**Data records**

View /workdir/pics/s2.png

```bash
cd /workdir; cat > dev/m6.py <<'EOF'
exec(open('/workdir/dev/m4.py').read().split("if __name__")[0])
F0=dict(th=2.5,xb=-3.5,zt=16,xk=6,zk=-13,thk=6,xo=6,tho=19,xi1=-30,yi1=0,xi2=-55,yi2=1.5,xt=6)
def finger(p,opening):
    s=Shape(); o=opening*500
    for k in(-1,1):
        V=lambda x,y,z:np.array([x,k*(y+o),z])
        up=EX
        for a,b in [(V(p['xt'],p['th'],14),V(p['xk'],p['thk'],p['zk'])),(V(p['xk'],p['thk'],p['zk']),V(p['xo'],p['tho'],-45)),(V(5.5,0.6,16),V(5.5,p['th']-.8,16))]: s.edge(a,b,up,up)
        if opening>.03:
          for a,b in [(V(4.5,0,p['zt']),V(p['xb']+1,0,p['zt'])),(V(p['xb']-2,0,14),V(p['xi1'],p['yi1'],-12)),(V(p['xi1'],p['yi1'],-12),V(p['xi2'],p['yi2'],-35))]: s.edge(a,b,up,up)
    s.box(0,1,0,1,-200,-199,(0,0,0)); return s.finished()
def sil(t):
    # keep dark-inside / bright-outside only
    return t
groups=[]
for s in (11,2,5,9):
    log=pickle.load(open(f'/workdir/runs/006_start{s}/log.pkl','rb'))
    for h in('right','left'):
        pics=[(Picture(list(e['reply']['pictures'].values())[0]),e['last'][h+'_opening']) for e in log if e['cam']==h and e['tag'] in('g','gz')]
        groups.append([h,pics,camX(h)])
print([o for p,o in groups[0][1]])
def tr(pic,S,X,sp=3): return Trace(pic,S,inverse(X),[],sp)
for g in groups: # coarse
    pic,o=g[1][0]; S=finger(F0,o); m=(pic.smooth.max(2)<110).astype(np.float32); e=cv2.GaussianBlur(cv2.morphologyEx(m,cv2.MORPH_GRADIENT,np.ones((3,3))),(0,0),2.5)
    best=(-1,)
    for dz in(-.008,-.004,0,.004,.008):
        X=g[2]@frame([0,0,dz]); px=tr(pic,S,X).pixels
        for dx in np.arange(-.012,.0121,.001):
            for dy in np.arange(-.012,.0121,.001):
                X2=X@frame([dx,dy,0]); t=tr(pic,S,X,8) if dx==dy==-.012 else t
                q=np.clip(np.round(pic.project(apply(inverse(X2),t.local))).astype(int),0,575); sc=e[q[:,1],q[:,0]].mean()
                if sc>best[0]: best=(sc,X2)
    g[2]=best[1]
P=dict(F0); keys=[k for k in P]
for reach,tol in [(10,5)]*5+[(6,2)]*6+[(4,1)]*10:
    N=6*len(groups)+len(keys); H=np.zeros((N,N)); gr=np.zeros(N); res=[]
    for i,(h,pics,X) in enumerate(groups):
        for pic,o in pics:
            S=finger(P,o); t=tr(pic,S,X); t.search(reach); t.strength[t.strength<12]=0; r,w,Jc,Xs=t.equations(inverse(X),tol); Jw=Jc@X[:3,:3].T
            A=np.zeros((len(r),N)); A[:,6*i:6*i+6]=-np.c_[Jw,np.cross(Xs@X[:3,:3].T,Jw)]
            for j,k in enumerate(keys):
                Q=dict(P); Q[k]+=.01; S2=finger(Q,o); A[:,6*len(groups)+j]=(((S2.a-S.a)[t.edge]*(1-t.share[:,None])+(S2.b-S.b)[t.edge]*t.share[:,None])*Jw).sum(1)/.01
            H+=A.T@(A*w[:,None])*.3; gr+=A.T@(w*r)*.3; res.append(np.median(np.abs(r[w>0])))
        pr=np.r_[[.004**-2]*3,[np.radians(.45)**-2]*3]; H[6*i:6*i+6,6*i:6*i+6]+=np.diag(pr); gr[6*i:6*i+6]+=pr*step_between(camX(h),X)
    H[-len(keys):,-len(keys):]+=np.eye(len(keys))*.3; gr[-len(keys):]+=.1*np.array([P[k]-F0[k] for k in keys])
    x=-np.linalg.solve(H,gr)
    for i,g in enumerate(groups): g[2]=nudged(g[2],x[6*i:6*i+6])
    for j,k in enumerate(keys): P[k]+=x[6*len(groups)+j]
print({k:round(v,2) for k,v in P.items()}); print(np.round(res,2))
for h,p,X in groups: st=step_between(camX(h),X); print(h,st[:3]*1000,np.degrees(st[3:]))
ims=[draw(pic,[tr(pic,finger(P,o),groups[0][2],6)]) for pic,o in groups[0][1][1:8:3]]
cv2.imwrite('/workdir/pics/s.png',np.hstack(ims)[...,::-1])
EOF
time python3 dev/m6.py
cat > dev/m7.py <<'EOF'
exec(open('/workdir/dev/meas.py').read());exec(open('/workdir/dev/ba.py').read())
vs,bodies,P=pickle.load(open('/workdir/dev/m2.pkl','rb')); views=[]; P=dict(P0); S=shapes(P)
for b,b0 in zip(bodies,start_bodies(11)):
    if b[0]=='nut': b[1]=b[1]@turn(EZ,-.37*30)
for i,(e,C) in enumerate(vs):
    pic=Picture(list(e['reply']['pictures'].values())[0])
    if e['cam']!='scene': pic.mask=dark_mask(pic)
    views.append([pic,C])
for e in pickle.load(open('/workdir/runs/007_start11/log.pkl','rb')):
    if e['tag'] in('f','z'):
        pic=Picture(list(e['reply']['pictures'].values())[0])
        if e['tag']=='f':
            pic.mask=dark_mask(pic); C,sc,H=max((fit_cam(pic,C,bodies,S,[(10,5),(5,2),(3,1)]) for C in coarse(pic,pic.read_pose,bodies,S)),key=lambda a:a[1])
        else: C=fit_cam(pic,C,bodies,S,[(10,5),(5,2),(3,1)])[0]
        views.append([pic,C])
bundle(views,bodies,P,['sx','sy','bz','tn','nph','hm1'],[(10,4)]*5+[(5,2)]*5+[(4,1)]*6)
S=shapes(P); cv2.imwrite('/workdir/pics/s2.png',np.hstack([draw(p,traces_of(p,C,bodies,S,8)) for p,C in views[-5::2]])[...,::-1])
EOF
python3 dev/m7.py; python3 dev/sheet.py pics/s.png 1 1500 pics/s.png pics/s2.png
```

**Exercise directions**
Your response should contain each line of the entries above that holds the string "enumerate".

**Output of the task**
    for i,(h,pics,X) in enumerate(groups):
            for j,k in enumerate(keys):
    for i,g in enumerate(groups): g[2]=nudged(g[2],x[6*i:6*i+6])
    for j,k in enumerate(keys): P[k]+=x[6*len(groups)+j]
for i,(e,C) in enumerate(vs):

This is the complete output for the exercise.